Wisconsin Electric Cooperative Jolts Passivhaus Owner

A change in the utility’s net-metering policy dramatically lowers payments to homeowners for excess power produced by solar panels

Lower payments for solar electricity. The owner of this net-zero energy home in Wisconsin has been told by his local electric cooperative that he will get less money for excess electricity produced by his photovoltaic panels. The home's ground-mounted PV array is visible on the right.

The owner of a celebrated Passivhaus in Wisconsin will be making a lot less money for the excess electricity generated by his photovoltaic panels thanks to an about-face in policy by the local electric cooperative.

GBA readers will be familiar with Passive House in the Woods, a 1,940-sq. ft. house completed in Hudson, Wisconsin, in 2010 and documented not only in a blog written by its designer Tim Eian but also in several news stories by GBA’s Richard Defendorf.

Gary Konkol, who owns the house, has been notified by the St. Croix Electric Cooperative that he will no longer receive the retail rate for power generated by his 4.52 kW PV system. Instead, the cooperative is prepared to pay the “avoided cost” of the electricity, which is based on the cost to the utility of buying or generating the power.

The policy change, which was announced in May, will have the effect of lowering payments to Konkol and other cooperative customers with PV systems from 10 or 11 cents per kWh to between 2.75 and 3.75 cents per kWh, according to an article that originally appeared in Midwest Energy News. (This change only affects the price paid for any PV power exceeding the owner’s usage.)
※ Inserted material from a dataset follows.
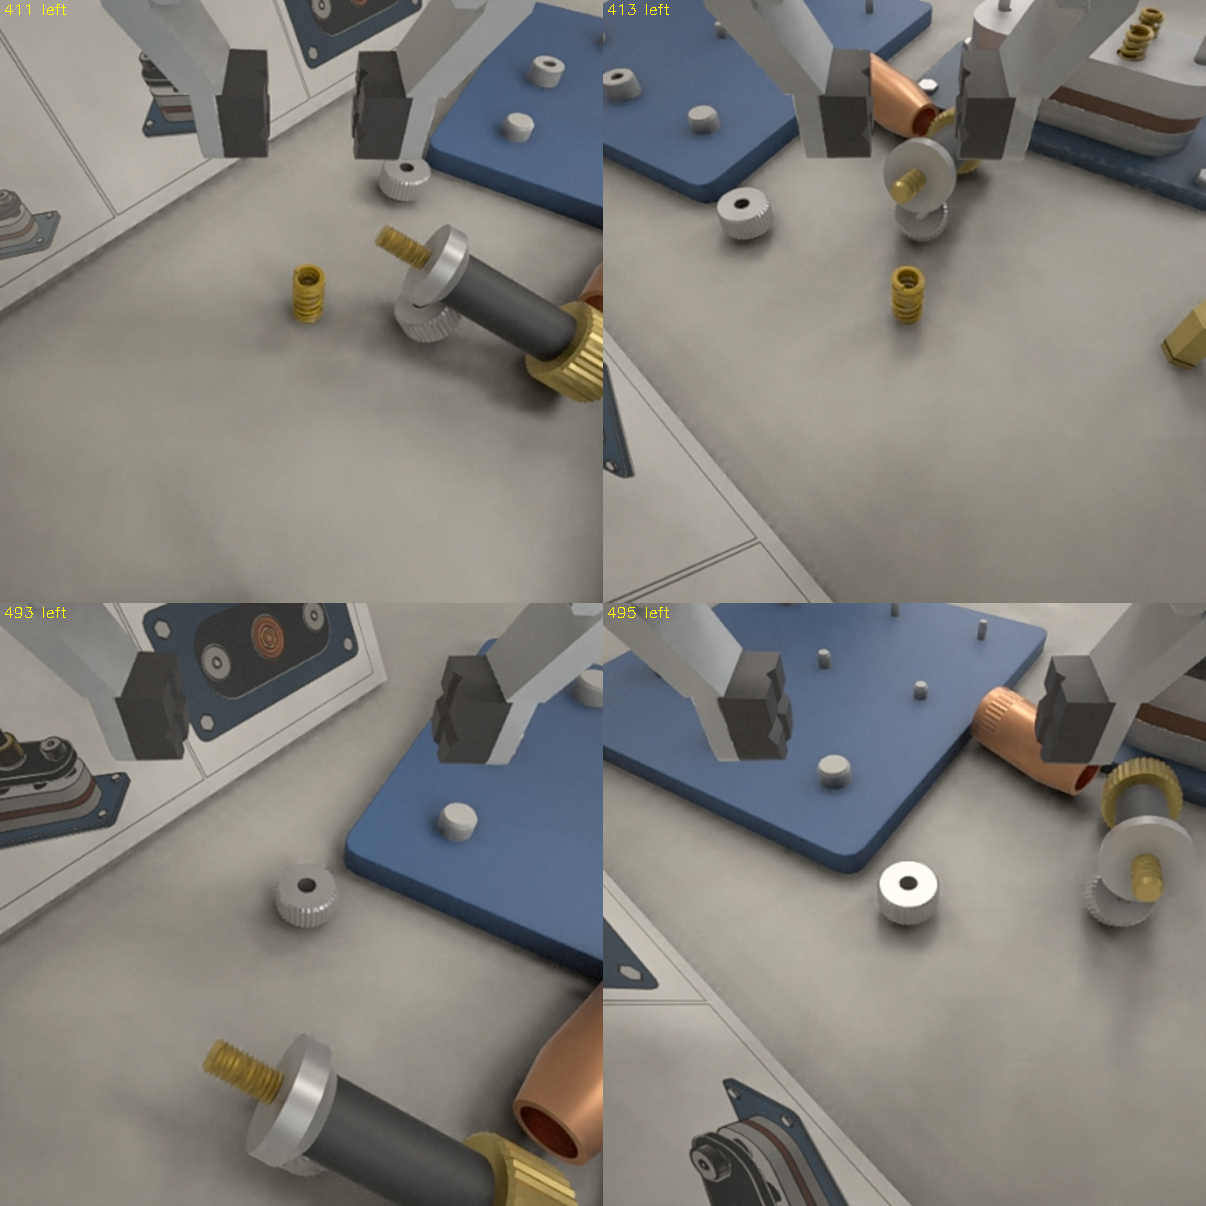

The new policy is an about-face

“Unfortunately, the terms of service and rate issue has become a few members’ personal interests versus all the other cooperative members’ interests,” Cooperative president and CEO Mark Pendergast told Energy News.

Konkol’s house has been generating enough electricity during the summer to cover the cost of power during the winter, so he’s been paying only the $25 monthly service charge, due to rise to $28 in January.

But even the new fee won’t be enough to cover the actual cost of providing service, which is an average of $40, Pendergast said. “If a member is not paying for any energy purchases, the other cooperative members must make up the revenue shortfall,” he said.

The change of heart is a far cry from the cooperative’s original position. It waived the standard $2,000 hook-up fee when the house was constructed, and now Konkol is crying foul.

He told Energy News that the original arrangement with the Cooperative was “verbal and implied” and that the cooperative’s board of directors should grandfather the arrangement even if no formal contract was signed.

“It isn’t fair,” he said. “I would argue it’s the other way around, that we’re subsidizing the cooperative.”

Similar conflicts elsewhere

The St. Croix Electric Cooperative isn’t the only one grousing about the impact of residential PV systems on the bottom line.

In August, The New York Times reported on utility claims that a sharp increase in PV installations is shifting more costs to customers who don’t have any solar panels and ultimately will undermine their ability to maintain their distribution systems. California saw solar installations increase by 160% a year between 2010 and 2012, forcing the state to find almost $1.4 billion in revenue it was losing due to net metering.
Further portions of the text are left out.